Le directeur de la Cnam, Thomas Fatôme, l’a annoncé aux partenaires conventionnels. La troisième grande réunion multilatérale programmée le 25 janvier ne sera pas la date butoir de signature de la future convention médicale, mais probablement celle qui devrait dévoiler le montant de l’enveloppe dévolue aux principales revalorisations, même si les négociations peuvent toujours se prolonger.
C’est à ce moment « qu’on entrera vraiment dans le dur », analysent, unanimes, les leaders syndicaux. Certains redoutent déjà que le montant final proposé ne soit pas supérieur à celui mis sur la table début 2023, lors du round précédent, ayant viré au fiasco, lorsque les syndicats avaient claqué la porte des négos. Pour mémoire, l’investissement au titre de l’ensemble des mesures était alors évalué à 1,5 milliard d'euros. Une enveloppe déjà jugée insuffisante par la profession. « Et elle est maintenant amputée par le passage à 26,50 euros de la consultation, depuis novembre, que prévoyait le règlement arbitral », analyse le Dr Luc Duquesnel, chef de file des généralistes de la CSMF.
Dans ce contexte, une autre question commence à être source de crispations, celle de l’équilibre financier entre les médecins généralistes et les spécialistes.

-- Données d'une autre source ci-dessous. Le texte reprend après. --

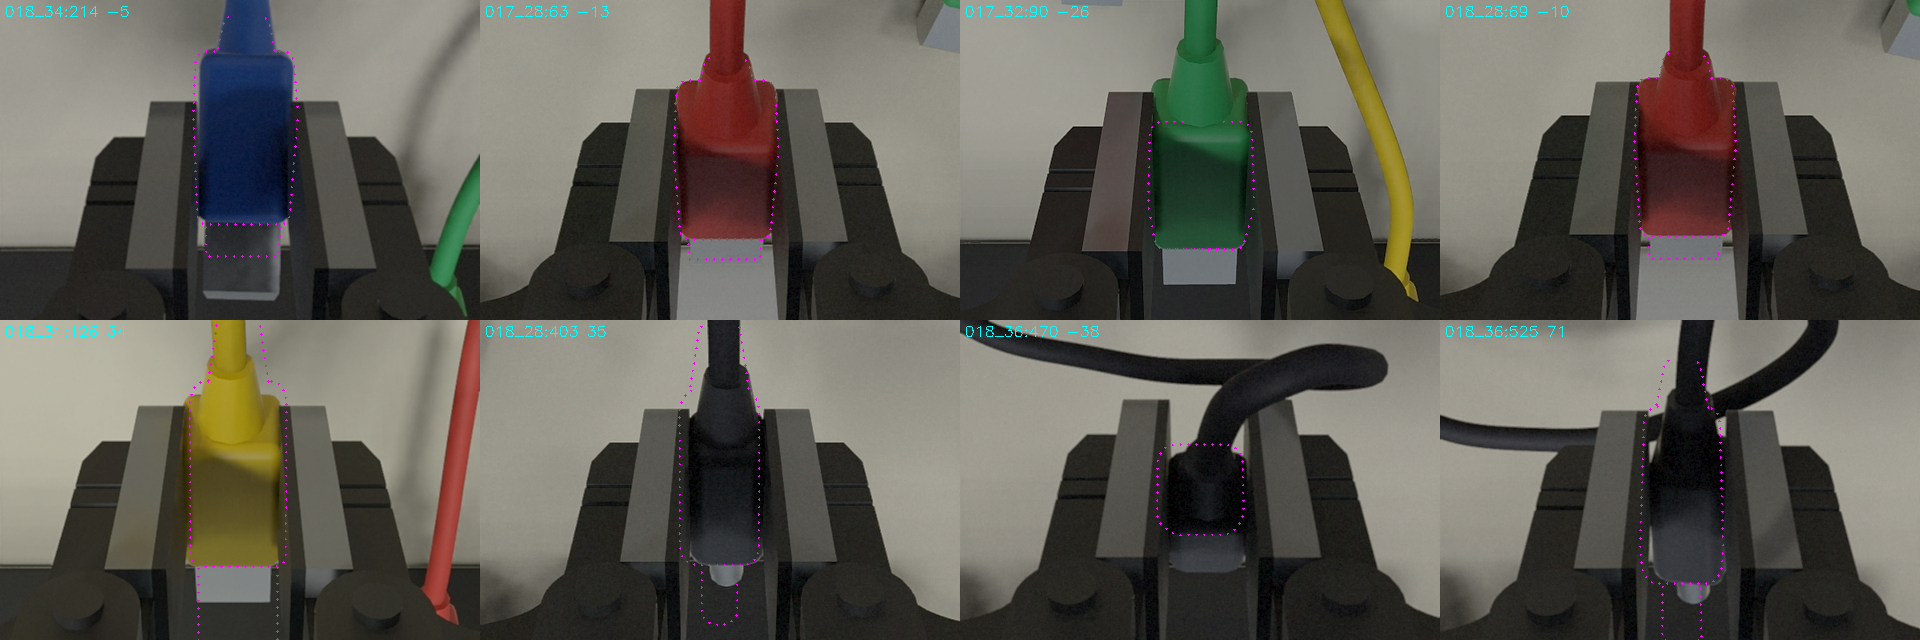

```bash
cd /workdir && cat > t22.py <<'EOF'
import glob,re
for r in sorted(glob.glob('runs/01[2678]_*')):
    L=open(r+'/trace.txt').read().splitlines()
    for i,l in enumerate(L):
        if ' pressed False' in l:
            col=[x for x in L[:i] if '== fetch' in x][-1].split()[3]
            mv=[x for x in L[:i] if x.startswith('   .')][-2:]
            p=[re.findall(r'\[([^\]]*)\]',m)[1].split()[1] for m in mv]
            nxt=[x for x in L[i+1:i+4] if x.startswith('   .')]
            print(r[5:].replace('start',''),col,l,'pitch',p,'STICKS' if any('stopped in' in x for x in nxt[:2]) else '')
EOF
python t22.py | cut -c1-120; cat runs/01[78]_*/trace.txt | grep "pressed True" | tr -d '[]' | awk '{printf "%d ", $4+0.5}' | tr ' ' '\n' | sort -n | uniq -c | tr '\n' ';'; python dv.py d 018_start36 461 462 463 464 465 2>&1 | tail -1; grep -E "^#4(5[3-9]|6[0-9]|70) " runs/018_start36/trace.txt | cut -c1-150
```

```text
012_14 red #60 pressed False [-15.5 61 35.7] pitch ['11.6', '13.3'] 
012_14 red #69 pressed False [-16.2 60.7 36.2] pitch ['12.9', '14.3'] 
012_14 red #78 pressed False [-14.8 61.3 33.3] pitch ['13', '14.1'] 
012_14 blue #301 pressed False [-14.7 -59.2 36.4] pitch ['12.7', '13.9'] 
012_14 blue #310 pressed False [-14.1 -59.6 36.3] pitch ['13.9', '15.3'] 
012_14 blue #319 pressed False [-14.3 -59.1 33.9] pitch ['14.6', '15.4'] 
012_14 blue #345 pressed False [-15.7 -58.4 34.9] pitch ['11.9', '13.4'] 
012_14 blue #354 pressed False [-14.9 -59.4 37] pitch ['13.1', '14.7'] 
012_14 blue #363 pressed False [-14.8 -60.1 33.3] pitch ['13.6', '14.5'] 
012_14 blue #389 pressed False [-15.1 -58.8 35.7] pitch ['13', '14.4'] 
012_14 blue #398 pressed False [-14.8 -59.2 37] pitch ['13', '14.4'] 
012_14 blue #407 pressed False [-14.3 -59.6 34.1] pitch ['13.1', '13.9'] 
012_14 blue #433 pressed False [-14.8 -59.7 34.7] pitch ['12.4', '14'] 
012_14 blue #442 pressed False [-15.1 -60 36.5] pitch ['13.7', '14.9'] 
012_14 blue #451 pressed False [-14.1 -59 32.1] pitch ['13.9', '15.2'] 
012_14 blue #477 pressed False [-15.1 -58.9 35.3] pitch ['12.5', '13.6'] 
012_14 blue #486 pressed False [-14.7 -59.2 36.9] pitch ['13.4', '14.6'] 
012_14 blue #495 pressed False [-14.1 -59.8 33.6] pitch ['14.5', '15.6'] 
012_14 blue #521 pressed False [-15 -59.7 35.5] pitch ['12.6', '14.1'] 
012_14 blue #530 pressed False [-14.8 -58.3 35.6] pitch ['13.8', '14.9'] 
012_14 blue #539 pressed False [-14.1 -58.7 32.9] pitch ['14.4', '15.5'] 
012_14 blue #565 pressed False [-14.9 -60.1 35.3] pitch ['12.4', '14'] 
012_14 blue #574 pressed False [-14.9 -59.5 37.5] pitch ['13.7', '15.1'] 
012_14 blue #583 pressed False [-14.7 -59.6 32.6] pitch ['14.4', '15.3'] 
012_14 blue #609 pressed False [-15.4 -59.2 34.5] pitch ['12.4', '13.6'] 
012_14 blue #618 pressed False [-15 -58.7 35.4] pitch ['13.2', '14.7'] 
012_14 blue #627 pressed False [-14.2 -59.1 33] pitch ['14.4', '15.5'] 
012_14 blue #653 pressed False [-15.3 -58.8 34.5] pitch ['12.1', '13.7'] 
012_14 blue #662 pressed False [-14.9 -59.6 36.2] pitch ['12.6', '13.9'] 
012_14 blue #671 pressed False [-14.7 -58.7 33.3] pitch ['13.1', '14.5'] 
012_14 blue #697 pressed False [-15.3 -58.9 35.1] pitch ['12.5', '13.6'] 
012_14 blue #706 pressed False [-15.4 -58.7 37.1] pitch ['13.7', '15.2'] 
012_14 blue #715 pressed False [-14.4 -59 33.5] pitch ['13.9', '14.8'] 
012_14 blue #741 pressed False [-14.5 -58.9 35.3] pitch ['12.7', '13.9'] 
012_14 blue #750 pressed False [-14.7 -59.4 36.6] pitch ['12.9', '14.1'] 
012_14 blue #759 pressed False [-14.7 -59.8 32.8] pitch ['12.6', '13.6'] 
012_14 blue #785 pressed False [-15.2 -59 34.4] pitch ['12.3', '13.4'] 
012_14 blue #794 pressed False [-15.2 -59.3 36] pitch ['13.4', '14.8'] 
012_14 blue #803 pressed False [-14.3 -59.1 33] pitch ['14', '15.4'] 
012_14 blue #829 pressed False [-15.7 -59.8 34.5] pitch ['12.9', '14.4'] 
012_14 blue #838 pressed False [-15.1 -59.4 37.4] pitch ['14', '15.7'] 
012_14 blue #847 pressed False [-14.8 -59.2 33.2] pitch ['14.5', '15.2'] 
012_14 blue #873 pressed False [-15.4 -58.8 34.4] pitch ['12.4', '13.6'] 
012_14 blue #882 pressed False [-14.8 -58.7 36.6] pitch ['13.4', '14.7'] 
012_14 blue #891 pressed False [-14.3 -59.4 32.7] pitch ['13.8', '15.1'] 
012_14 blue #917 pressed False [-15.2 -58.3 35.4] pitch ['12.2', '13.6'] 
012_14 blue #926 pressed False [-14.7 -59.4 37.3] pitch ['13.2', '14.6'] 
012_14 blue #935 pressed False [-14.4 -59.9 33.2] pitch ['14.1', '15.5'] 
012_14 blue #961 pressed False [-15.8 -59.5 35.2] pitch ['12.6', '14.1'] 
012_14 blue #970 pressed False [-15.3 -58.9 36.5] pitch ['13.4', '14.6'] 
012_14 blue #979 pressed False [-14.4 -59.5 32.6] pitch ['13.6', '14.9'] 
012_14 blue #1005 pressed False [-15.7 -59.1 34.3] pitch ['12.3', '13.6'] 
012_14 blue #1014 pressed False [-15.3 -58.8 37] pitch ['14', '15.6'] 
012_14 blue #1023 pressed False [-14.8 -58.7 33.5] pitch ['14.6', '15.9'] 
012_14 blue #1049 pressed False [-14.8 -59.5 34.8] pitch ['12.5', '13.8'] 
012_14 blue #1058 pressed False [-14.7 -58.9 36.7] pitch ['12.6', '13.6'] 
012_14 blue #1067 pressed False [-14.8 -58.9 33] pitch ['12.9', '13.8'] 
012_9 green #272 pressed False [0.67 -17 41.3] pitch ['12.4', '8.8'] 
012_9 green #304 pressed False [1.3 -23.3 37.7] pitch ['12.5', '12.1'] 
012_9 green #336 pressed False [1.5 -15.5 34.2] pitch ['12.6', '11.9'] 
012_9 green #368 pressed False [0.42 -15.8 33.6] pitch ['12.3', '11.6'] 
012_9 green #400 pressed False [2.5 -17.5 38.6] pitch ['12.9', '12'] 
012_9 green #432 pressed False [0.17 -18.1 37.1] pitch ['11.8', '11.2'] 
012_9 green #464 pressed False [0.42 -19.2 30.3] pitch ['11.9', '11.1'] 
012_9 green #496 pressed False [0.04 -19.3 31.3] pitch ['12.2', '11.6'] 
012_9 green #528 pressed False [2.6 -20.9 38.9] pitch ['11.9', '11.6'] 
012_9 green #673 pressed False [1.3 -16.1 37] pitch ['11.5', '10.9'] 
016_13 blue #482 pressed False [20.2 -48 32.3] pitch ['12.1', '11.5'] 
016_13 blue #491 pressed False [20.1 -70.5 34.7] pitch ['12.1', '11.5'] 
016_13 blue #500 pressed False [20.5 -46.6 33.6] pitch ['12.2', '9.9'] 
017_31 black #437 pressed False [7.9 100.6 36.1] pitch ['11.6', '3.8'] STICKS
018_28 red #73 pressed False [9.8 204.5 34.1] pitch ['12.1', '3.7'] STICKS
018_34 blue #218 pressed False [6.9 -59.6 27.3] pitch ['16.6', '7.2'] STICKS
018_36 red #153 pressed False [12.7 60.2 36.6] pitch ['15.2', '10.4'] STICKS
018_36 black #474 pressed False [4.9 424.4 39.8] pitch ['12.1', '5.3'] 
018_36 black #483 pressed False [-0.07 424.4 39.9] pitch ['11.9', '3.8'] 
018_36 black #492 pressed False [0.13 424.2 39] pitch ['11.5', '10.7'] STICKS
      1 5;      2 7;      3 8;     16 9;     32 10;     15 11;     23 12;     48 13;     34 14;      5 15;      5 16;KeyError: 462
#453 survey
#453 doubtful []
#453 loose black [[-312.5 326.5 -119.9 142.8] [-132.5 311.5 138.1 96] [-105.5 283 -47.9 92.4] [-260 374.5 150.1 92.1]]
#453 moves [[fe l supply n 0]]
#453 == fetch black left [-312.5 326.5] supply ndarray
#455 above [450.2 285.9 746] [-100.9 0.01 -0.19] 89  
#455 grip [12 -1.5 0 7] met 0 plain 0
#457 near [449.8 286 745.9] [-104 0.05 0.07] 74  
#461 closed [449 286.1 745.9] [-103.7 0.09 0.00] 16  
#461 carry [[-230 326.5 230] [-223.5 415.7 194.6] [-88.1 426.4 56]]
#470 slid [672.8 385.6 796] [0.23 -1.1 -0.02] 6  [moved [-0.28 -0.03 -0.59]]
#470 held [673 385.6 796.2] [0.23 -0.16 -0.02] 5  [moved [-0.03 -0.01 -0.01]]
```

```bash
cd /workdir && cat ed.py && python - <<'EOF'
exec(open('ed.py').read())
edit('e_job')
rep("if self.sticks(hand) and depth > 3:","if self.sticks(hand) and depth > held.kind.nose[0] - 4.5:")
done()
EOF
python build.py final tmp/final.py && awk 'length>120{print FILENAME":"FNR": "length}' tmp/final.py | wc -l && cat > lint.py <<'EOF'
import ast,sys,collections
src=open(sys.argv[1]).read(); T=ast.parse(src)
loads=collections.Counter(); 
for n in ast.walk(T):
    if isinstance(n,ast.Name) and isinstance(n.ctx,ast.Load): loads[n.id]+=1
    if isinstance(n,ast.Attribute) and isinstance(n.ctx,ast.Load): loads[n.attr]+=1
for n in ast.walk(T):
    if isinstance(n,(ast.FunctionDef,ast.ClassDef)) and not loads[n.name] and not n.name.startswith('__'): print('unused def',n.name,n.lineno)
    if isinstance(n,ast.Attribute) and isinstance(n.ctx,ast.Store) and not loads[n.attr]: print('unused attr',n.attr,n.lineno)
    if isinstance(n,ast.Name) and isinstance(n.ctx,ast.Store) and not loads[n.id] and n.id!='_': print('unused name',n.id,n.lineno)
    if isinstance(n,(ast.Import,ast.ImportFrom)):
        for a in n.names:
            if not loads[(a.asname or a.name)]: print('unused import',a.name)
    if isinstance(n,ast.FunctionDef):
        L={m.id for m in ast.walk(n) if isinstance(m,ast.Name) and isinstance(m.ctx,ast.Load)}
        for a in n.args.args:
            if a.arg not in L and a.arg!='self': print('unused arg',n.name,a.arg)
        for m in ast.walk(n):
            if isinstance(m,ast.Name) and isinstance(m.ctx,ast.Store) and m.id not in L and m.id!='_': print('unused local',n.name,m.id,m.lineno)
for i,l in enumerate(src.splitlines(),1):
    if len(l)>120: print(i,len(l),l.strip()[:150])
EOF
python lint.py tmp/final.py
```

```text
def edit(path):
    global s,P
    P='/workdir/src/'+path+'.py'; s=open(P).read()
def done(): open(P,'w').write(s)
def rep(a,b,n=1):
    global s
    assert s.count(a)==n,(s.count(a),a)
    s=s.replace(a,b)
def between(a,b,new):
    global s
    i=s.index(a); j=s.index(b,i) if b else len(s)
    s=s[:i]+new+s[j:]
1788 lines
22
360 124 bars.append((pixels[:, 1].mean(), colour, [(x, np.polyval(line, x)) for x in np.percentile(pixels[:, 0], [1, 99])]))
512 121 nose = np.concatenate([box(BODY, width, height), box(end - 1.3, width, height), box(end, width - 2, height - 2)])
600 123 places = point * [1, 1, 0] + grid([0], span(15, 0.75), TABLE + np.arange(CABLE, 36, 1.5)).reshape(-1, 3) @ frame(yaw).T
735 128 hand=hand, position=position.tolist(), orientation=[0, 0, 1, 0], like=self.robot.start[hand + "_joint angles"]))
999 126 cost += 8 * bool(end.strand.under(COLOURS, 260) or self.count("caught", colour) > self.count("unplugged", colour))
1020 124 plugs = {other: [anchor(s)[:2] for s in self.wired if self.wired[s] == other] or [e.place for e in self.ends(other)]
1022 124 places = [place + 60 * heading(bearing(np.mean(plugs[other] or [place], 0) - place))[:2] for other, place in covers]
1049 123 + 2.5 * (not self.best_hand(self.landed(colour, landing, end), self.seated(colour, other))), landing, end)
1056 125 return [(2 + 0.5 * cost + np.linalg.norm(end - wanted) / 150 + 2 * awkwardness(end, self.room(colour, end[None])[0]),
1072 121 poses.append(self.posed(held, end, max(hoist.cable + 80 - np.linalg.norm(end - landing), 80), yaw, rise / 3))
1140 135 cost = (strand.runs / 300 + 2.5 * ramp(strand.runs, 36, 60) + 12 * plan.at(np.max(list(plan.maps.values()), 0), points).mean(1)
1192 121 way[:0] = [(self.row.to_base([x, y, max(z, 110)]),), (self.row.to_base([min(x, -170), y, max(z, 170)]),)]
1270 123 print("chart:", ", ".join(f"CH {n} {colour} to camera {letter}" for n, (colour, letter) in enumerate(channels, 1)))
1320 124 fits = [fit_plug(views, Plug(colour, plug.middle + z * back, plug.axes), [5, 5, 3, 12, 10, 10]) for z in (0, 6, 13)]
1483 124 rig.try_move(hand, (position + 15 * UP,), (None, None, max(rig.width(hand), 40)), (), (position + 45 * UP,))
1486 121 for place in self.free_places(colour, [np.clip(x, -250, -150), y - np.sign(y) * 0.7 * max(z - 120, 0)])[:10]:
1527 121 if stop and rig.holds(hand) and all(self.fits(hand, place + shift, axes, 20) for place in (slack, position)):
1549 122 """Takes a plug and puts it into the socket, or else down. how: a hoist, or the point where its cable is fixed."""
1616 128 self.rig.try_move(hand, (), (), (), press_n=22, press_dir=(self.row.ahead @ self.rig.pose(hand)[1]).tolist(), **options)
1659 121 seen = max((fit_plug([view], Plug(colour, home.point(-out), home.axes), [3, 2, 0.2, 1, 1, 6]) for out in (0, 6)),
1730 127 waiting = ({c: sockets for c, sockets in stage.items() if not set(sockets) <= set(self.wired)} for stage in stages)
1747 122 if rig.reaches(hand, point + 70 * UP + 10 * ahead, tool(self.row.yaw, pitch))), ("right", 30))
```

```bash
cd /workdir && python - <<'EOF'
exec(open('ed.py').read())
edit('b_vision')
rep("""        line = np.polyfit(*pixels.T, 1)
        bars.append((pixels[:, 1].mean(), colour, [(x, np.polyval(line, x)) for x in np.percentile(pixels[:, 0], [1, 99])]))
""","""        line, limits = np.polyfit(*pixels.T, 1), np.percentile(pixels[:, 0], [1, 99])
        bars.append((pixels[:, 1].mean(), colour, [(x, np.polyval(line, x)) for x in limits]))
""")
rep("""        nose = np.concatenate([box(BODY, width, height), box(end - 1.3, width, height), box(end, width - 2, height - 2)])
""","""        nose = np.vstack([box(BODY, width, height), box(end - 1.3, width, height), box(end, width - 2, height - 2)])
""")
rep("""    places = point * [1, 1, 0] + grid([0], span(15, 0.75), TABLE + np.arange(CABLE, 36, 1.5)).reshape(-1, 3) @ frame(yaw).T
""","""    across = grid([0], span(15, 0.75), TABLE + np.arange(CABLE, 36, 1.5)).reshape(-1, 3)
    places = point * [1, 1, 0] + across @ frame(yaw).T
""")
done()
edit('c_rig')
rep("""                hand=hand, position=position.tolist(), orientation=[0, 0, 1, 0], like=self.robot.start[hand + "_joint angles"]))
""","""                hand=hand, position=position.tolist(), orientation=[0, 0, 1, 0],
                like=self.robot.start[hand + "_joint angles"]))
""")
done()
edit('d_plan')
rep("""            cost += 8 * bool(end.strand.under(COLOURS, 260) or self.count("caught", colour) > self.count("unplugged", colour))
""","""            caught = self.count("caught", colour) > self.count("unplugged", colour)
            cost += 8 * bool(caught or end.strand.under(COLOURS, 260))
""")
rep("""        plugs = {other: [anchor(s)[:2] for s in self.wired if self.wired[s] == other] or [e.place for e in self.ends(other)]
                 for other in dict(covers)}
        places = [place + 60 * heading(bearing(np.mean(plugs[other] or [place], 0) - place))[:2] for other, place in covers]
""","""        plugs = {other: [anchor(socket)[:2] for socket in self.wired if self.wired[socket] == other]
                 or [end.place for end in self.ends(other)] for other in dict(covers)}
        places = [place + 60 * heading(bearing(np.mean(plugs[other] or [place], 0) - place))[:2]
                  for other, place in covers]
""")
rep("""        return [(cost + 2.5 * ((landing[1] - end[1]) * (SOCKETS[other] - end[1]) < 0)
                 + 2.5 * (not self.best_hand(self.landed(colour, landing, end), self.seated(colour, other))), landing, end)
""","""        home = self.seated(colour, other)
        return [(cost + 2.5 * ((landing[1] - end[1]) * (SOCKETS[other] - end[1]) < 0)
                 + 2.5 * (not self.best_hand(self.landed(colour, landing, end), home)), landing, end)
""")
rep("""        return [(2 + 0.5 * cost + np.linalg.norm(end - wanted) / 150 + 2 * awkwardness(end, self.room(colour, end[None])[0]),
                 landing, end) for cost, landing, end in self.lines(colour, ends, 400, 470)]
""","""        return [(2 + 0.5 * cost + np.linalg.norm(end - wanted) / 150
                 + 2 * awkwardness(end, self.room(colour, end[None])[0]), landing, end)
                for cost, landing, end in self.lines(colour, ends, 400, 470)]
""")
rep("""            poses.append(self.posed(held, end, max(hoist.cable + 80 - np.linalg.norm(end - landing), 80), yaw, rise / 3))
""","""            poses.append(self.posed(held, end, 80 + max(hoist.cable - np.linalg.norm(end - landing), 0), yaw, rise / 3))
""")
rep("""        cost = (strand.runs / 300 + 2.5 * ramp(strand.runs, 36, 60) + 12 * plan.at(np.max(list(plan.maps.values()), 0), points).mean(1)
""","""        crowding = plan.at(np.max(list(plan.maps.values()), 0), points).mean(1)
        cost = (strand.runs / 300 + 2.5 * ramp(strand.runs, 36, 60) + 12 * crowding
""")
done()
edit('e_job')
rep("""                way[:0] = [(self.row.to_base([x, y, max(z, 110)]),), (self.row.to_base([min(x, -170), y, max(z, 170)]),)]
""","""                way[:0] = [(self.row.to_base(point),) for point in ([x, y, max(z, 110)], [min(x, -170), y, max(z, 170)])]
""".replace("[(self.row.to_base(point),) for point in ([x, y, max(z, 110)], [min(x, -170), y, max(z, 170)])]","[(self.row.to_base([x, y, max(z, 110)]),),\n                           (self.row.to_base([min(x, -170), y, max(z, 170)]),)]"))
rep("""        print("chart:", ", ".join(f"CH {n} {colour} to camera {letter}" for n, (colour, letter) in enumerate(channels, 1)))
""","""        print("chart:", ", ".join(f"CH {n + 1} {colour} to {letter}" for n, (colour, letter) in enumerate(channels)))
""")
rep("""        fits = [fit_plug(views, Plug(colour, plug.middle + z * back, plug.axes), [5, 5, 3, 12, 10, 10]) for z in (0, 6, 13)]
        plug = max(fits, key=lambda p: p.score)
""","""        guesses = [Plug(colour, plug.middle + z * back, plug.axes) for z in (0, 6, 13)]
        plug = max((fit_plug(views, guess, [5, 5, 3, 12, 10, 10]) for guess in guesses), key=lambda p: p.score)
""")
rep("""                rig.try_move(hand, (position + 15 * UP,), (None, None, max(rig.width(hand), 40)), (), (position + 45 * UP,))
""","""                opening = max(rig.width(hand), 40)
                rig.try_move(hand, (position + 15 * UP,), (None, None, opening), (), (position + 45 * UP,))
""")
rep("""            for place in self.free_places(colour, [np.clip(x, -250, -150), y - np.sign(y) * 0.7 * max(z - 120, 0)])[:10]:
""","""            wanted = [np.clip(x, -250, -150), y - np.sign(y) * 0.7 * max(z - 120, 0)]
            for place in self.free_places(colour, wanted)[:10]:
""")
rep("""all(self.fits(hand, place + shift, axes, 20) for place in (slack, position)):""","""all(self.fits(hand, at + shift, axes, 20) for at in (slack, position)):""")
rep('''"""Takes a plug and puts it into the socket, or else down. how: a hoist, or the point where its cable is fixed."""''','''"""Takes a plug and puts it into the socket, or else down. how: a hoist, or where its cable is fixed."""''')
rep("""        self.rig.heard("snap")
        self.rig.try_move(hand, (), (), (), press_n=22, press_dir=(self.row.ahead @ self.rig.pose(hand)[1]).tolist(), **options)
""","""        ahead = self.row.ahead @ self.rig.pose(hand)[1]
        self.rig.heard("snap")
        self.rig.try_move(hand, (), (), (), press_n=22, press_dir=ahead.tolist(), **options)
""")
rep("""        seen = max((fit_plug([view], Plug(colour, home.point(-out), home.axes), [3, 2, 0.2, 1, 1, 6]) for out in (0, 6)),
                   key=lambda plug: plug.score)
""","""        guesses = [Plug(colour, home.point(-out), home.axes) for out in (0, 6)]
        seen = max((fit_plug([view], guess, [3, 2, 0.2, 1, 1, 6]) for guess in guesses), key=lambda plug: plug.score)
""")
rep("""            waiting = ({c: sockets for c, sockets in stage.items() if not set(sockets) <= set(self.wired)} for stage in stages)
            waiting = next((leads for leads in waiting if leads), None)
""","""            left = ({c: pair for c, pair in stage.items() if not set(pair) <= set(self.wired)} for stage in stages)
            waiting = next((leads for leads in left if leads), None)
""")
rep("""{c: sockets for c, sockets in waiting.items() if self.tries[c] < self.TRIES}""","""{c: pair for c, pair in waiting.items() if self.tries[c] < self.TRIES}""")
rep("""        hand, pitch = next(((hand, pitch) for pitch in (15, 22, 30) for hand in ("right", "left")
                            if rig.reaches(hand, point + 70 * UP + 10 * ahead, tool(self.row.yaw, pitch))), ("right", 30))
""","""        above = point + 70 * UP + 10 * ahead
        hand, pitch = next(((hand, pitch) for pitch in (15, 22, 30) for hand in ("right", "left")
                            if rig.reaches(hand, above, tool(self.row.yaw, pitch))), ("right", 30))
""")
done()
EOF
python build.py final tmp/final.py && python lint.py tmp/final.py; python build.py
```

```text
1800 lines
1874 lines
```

De fait, le passage inconditionnel de la consultation de référence à 30 euros amputerait une bonne partie des marges de manœuvre des autres spécialités cliniques et techniques. « On voit bien que c’est une convention qui veut mettre en avant les médecins traitants, confie le Dr Bruno Perrouty, président des spécialistes de la CSMF. Mais il faut que la convention soit équilibrée, même si nous savons que ce ne sera pas exactement un équilibre à 50/50 ». Mais hors de question de ne ramasser que des miettes.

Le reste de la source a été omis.